Fin 2006, plus de 1000 adhérents ont rejoint l'ASPAP et confirment cette tendance d'un mouvement ouvert à toutes les catégories socio-professionnelles, dépassant ainsi largement la défense de simples intérêts corporatistes. De nombreux adhérents sont issus de départements pyrénéens voisins ainsi que de certaines grandes villes de France.

Longtemps caricaturé par nos détracteurs comme un groupe de montagnards râleurs, arriérés, sans éducation, voire avinés, l'ASPAP a réussi à s'imposer progressivement comme un mouvement de personnes responsables, avides de dialogue et de réflexions, modérées, capables de propositions mais également déterminées jusqu'au bout pour se faire entendre.

Dans nos rangs, se côtoient dans la bonne humeur des personnes aux parcours très variés : paysans, intellectuels, scientifiques, nouveaux agriculteurs venant de la ville et parfois largement diplômés, élus locaux... Nos réflexions et nos actions sont le fruit d'un travail harmonieux, fort de toutes nos différences et nos spécificités.
Loin de la caricature facile d'anti-ours primaires, c'est l'amour et la passion de la nature qui nous réunissent. Ardents défenseurs de l'environnement, nous respectons toute forme de vie, végétale comme animale. C'est donc tout naturellement que nous respectons l'ours en tant que tel, et c'est bien contre ces programmes de réintroduction que nous nous positionnons.

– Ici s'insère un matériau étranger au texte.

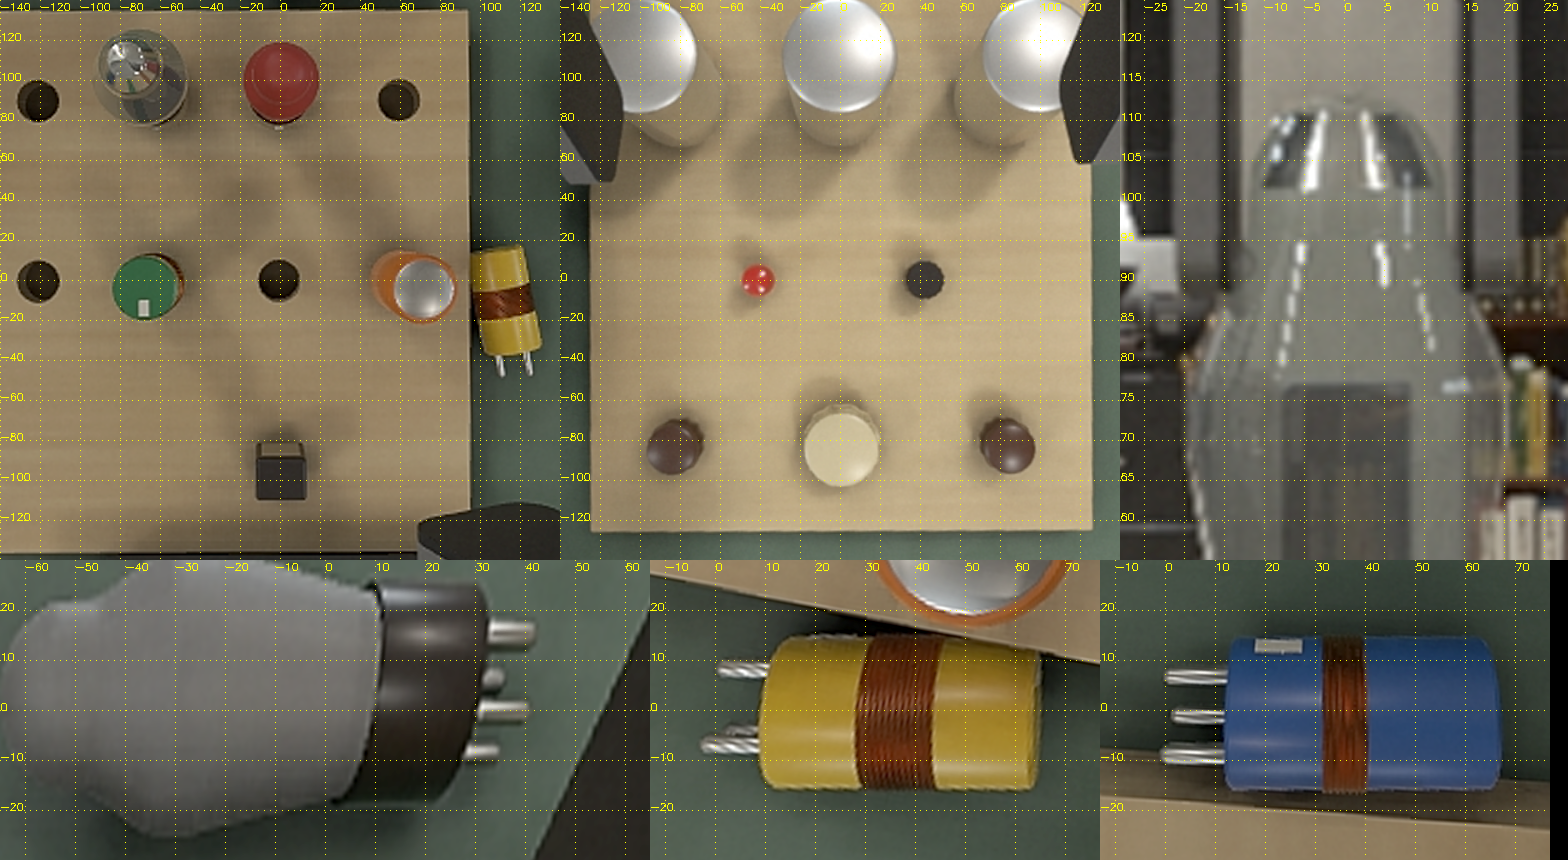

Lorsque l'on vit en symbiose avec les éléments, la montagne, les troupeaux, lorsque que l'on participe jour après jour au maintien de la biodiversité, comment pourrait-on faire l'économie d'une démarche écologique ? On le voit bien, les défenseurs des réintroductions n'ont pas forcément le monopole de la sensibilité écologique.

Certains ont visiblement mis plus de temps pour admettre que nous n'étions ni des « ânes », ni des « imbéciles », ni « une poignée d'excités », comme l'a maladroitement annoncé la ministre de l'écologie début 2006. Malgré tout, les visages multiformes de notre mouvement sont devenus progressivement de plus en plus palpables, au fur et à mesure de nos actions et de nos interventions.


Parmi ses piliers fondateurs, L'ASPAP revendique également son attachement à une réelle indépendance politique et syndicale : le Conseil Général de l'Ariège certes a souhaité nous soutenir financièrement à notre démarrage ; pour autant les diverses sensibilités politiques de chacun d'entre-nous sont consciencieusement mises de côté, rendant possible une cohabitation paisible.


L'année 2006 démontrera que, loin des budgets colossaux attribués par l'État aux structures promotrices des réintroductions, l'ASPAP ainsi que les autres associations pyrénéennes partenaires ont réussi à faire entendre leur voix, à fédérer et à entrainer derrière elles une large partie des pyrénéens et de l'opinion publique.

L'ASPAP en 2008, sans l'effet médiatique des lâchers de 2006, a encore rallié plus de 700 adhérents.

Ce succès pour notre association nous  encourage avec force à continuer à défendre, ensemble, notre vision d'avenir des Pyrénées. C'est aussi un soutien financier important, essentiel à la poursuite de nos missions.